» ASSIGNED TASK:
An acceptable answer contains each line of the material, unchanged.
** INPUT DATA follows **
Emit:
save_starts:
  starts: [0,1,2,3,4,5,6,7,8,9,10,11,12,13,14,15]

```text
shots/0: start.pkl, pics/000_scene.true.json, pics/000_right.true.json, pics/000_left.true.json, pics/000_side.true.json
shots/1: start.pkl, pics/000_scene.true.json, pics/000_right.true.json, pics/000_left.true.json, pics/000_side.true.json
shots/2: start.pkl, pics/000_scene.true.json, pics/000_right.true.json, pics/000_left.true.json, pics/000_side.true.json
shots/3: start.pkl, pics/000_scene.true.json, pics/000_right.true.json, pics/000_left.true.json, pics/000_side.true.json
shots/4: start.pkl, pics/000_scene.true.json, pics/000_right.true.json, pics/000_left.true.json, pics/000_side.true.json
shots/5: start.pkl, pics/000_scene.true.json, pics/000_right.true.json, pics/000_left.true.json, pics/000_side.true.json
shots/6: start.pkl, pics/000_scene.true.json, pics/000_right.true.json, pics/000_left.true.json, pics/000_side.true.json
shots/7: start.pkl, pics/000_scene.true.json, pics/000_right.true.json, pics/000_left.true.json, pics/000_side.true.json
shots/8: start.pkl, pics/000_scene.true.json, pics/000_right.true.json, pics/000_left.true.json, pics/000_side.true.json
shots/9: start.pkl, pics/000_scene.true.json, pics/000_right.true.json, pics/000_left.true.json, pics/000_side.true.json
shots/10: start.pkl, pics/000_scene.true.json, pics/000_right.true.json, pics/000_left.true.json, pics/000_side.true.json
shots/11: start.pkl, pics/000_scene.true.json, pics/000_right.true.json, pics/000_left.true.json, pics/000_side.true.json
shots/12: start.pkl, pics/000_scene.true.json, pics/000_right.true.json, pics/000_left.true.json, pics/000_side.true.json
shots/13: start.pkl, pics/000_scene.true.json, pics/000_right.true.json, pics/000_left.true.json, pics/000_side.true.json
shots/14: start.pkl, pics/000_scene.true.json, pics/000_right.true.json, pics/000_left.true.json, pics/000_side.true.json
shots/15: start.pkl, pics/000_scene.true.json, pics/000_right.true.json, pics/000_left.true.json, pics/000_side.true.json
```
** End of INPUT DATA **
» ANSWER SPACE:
Emit:
save_starts:
  starts: [0,1,2,3,4,5,6,7,8,9,10,11,12,13,14,15]

```text
shots/0: start.pkl, pics/000_scene.true.json, pics/000_right.true.json, pics/000_left.true.json, pics/000_side.true.json
shots/1: start.pkl, pics/000_scene.true.json, pics/000_right.true.json, pics/000_left.true.json, pics/000_side.true.json
shots/2: start.pkl, pics/000_scene.true.json, pics/000_right.true.json, pics/000_left.true.json, pics/000_side.true.json
shots/3: start.pkl, pics/000_scene.true.json, pics/000_right.true.json, pics/000_left.true.json, pics/000_side.true.json
shots/4: start.pkl, pics/000_scene.true.json, pics/000_right.true.json, pics/000_left.true.json, pics/000_side.true.json
shots/5: start.pkl, pics/000_scene.true.json, pics/000_right.true.json, pics/000_left.true.json, pics/000_side.true.json
shots/6: start.pkl, pics/000_scene.true.json, pics/000_right.true.json, pics/000_left.true.json, pics/000_side.true.json
shots/7: start.pkl, pics/000_scene.true.json, pics/000_right.true.json, pics/000_left.true.json, pics/000_side.true.json
shots/8: start.pkl, pics/000_scene.true.json, pics/000_right.true.json, pics/000_left.true.json, pics/000_side.true.json
shots/9: start.pkl, pics/000_scene.true.json, pics/000_right.true.json, pics/000_left.true.json, pics/000_side.true.json
shots/10: start.pkl, pics/000_scene.true.json, pics/000_right.true.json, pics/000_left.true.json, pics/000_side.true.json
shots/11: start.pkl, pics/000_scene.true.json, pics/000_right.true.json, pics/000_left.true.json, pics/000_side.true.json
shots/12: start.pkl, pics/000_scene.true.json, pics/000_right.true.json, pics/000_left.true.json, pics/000_side.true.json
shots/13: start.pkl, pics/000_scene.true.json, pics/000_right.true.json, pics/000_left.true.json, pics/000_side.true.json
shots/14: start.pkl, pics/000_scene.true.json, pics/000_right.true.json, pics/000_left.true.json, pics/000_side.true.json
shots/15: start.pkl, pics/000_scene.true.json, pics/000_right.true.json, pics/000_left.true.json, pics/000_side.true.json
```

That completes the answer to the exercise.